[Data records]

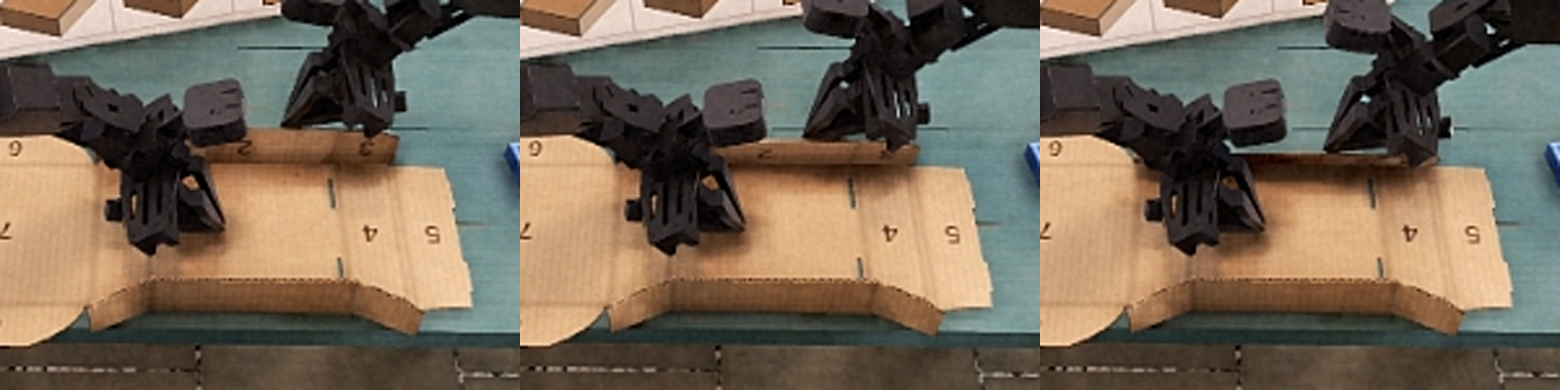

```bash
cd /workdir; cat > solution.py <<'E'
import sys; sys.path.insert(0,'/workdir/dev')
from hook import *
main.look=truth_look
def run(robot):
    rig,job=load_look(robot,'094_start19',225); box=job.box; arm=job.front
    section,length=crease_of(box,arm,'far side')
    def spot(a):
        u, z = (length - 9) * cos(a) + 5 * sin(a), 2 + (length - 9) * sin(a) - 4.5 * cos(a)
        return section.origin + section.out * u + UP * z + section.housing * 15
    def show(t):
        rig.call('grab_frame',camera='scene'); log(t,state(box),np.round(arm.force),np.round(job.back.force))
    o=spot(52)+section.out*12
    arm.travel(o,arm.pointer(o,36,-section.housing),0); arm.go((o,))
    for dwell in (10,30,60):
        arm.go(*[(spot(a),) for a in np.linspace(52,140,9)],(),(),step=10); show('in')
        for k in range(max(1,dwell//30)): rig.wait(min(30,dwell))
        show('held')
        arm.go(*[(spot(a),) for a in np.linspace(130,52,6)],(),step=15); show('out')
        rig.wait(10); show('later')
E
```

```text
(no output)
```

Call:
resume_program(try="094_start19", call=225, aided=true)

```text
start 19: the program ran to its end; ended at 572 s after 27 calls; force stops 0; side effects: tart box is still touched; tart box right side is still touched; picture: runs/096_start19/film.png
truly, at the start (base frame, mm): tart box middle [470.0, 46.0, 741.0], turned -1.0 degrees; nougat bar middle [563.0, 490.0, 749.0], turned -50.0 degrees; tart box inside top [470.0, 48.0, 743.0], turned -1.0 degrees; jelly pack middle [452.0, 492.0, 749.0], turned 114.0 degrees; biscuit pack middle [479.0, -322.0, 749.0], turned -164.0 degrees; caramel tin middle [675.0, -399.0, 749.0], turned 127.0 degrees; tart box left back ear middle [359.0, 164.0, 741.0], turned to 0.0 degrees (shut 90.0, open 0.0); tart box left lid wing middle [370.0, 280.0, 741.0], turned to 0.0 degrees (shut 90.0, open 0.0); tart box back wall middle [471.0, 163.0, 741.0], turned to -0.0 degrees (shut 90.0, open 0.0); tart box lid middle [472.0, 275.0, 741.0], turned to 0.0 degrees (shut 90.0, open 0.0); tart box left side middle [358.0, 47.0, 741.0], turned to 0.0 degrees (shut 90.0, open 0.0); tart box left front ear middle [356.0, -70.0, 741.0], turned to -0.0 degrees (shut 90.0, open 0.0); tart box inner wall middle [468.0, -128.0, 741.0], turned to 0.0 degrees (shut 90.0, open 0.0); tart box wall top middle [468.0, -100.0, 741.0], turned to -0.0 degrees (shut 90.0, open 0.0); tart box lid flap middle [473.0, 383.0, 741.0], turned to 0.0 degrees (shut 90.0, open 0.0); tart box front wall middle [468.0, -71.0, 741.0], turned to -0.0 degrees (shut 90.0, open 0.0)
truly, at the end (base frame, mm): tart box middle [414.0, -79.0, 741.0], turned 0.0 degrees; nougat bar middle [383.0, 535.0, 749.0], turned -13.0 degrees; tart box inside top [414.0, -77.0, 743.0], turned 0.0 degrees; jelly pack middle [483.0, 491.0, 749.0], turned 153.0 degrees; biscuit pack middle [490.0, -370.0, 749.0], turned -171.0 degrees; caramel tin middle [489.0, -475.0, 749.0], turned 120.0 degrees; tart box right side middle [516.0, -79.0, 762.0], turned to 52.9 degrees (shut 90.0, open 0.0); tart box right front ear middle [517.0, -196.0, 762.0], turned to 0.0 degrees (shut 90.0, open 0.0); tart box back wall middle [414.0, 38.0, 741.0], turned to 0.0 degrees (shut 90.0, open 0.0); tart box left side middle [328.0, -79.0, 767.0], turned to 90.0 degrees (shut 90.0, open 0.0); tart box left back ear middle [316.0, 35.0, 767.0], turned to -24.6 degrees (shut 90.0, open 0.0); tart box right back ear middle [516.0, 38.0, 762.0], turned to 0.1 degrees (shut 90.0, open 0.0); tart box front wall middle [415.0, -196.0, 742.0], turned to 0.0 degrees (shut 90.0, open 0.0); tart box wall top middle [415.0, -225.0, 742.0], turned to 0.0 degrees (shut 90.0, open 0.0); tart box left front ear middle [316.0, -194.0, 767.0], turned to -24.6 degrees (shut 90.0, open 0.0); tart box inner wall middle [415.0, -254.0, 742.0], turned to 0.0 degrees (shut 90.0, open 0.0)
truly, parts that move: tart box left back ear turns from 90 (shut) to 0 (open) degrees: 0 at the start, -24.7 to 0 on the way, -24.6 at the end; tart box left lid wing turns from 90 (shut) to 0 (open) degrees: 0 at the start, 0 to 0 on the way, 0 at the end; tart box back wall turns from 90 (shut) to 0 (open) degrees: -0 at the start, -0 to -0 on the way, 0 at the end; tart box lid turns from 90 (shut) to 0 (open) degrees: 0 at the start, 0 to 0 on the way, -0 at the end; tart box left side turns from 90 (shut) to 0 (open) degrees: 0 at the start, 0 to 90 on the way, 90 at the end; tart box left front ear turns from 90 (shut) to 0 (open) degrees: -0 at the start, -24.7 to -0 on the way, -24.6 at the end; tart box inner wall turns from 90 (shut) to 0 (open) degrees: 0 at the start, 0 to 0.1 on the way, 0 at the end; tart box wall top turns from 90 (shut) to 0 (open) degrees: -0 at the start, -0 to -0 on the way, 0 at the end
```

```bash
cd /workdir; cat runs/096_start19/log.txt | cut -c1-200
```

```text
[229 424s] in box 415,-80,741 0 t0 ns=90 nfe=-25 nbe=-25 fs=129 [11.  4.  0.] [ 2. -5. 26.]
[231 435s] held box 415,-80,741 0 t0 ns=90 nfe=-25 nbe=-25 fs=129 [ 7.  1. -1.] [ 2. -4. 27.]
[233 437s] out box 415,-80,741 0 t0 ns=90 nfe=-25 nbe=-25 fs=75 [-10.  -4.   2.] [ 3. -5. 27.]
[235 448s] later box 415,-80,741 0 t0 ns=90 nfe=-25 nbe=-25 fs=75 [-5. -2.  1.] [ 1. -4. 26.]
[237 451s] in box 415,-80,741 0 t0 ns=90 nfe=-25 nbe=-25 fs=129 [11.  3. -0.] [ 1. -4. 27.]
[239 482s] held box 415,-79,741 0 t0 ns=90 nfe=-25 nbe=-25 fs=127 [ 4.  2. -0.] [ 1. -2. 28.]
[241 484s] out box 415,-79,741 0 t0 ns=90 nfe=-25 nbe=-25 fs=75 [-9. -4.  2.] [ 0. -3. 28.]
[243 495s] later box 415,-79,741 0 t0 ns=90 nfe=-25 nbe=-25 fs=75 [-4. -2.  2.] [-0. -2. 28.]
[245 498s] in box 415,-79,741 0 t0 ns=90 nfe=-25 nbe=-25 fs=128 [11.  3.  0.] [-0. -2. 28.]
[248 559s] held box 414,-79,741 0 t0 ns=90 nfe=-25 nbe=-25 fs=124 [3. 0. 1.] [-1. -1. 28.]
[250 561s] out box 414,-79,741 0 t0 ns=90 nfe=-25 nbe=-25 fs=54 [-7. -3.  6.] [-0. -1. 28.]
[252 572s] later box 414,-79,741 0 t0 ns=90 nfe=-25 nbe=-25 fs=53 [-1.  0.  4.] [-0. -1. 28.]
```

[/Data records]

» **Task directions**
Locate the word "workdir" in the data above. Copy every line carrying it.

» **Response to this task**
cd /workdir; cat > solution.py <<'E'
import sys; sys.path.insert(0,'/workdir/dev')
cd /workdir; cat runs/096_start19/log.txt | cut -c1-200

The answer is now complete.